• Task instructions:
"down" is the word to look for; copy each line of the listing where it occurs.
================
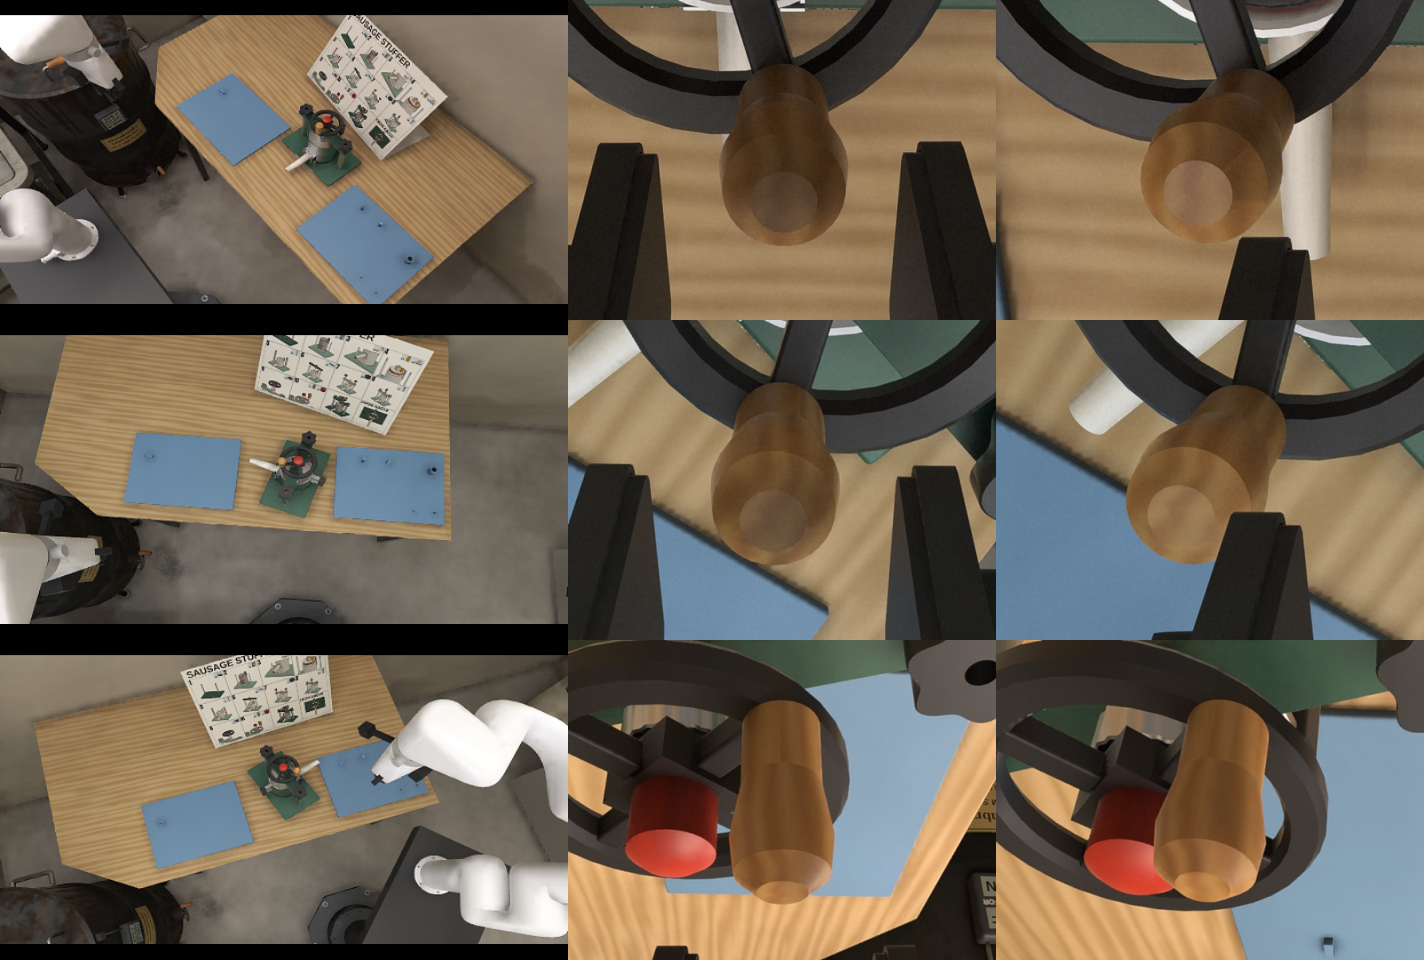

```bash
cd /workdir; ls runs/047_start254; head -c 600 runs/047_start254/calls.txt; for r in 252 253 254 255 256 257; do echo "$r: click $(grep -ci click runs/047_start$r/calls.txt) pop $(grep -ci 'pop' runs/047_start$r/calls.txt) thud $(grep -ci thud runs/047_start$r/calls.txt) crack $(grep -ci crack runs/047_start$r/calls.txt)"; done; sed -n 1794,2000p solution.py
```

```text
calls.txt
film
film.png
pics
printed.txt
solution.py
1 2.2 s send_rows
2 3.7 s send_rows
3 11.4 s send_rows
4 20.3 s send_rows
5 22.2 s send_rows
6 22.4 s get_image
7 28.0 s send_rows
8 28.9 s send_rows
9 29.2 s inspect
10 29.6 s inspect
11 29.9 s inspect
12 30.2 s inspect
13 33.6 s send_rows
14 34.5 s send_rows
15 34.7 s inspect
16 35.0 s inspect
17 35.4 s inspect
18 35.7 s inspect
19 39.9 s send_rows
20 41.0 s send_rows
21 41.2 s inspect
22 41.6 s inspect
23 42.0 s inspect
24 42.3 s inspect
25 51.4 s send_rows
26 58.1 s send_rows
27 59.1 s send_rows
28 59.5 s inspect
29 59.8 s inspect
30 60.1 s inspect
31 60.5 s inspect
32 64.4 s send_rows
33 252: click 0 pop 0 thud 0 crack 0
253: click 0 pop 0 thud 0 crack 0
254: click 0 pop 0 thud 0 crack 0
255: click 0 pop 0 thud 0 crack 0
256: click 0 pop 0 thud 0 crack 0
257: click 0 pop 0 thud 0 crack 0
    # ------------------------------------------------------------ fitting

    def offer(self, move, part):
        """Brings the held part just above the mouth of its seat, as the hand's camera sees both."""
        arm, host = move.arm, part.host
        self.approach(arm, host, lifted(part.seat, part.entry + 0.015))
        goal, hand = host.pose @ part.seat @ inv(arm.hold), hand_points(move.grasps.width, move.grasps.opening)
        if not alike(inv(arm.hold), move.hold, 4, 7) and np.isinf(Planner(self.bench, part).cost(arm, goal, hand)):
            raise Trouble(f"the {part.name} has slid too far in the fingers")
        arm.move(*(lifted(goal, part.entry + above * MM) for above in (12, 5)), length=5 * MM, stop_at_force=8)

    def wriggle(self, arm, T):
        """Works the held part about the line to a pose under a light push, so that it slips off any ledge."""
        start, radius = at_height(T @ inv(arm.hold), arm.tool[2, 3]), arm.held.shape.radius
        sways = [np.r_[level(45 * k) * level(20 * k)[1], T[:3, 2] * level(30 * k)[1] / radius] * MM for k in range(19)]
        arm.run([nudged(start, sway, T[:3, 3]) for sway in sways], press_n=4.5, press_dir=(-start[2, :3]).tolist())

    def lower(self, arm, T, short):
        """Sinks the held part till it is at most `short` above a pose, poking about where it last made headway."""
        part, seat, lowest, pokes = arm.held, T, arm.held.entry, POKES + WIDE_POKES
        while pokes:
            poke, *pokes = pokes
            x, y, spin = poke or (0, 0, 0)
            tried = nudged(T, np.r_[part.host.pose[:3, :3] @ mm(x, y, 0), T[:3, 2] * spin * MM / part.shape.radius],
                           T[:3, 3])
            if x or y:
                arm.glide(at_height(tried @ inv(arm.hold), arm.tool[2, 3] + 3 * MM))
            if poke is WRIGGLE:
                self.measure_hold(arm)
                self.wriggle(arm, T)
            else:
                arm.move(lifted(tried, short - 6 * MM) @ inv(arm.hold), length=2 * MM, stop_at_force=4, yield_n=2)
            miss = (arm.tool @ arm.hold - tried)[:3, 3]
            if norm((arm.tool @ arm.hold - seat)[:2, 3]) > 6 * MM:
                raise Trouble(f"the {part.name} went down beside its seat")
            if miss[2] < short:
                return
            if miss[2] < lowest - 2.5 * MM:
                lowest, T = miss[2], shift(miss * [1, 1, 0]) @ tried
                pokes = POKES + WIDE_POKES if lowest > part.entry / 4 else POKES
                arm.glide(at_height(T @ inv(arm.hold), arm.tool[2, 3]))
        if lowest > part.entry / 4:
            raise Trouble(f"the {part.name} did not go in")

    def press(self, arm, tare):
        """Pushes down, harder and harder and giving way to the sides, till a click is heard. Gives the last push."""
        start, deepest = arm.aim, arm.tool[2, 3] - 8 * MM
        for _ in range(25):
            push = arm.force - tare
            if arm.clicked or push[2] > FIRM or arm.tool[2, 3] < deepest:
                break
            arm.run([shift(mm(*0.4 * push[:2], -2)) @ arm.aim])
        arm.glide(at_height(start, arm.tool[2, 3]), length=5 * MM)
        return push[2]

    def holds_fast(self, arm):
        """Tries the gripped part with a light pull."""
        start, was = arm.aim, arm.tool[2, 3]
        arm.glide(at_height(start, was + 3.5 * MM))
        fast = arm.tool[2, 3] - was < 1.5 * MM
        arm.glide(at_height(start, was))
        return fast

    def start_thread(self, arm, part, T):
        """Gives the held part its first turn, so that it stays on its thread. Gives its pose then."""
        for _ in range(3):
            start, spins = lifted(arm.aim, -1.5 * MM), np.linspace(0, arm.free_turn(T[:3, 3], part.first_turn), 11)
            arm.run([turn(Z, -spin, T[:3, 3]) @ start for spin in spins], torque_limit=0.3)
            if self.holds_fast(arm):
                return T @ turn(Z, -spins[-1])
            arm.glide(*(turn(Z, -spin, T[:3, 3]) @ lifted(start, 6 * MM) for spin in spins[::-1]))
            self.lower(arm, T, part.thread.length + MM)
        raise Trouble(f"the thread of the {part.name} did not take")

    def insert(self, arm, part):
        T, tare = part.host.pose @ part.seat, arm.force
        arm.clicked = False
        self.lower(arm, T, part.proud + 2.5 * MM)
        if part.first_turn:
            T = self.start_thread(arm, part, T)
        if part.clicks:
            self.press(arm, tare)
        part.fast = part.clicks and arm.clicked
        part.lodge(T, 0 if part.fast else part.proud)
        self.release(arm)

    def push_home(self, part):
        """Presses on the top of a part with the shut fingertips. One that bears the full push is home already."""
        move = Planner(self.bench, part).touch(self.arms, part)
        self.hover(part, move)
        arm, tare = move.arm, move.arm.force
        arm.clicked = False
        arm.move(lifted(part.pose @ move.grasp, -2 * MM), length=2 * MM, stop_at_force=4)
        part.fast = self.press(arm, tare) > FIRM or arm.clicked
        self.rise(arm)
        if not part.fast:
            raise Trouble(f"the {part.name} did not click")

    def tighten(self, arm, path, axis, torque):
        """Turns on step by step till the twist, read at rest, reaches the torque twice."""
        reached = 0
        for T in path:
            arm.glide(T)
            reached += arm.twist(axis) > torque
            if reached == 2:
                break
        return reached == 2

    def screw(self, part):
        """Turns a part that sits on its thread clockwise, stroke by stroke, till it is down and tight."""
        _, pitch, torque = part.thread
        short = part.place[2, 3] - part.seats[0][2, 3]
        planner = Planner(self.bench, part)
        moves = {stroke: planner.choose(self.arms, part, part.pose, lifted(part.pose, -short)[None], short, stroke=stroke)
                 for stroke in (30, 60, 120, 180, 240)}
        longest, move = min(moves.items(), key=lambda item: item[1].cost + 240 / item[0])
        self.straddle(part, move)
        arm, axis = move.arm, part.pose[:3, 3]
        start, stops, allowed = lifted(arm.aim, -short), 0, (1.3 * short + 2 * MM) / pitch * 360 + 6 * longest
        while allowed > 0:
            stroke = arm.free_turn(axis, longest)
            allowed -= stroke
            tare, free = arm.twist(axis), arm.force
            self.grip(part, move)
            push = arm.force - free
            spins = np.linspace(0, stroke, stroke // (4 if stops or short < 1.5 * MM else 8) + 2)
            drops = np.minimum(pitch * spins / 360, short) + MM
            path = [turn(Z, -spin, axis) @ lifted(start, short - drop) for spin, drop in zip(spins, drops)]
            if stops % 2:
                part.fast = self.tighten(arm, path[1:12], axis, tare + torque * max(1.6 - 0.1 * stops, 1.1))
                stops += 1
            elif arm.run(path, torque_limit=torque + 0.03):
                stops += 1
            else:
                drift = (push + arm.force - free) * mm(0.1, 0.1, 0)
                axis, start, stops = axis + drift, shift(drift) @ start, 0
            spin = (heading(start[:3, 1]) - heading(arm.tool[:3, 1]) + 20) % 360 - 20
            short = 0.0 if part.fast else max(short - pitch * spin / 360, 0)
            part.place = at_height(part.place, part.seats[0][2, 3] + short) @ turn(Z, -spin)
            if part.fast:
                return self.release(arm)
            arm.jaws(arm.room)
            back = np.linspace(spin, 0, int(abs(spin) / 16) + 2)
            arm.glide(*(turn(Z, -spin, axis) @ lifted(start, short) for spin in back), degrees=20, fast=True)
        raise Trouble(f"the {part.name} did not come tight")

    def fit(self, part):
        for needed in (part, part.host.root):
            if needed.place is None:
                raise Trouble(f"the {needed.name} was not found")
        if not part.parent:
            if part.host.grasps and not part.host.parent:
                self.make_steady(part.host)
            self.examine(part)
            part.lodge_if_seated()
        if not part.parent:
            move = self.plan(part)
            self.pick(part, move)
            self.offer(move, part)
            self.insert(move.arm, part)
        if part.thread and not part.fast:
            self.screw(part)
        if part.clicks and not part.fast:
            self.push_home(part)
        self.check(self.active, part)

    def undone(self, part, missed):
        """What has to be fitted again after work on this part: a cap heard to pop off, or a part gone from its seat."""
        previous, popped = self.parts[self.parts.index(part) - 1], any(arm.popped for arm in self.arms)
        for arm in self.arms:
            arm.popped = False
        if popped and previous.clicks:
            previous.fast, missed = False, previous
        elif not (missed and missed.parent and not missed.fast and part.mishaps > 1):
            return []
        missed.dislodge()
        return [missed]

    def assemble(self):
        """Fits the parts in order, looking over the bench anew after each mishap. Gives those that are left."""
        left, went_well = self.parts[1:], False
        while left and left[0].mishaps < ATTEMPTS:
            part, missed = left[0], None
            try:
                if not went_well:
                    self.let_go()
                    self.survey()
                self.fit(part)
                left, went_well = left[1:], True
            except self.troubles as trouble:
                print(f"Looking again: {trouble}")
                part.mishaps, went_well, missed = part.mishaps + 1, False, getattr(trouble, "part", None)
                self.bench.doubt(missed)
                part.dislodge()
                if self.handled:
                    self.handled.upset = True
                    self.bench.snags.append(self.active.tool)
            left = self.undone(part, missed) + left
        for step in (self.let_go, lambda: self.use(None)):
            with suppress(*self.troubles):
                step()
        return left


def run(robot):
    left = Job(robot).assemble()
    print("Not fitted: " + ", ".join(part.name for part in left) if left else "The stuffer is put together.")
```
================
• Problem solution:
                raise Trouble(f"the {part.name} went down beside its seat")
        """Pushes down, harder and harder and giving way to the sides, till a click is heard. Gives the last push."""
        """Turns a part that sits on its thread clockwise, stroke by stroke, till it is down and tight."""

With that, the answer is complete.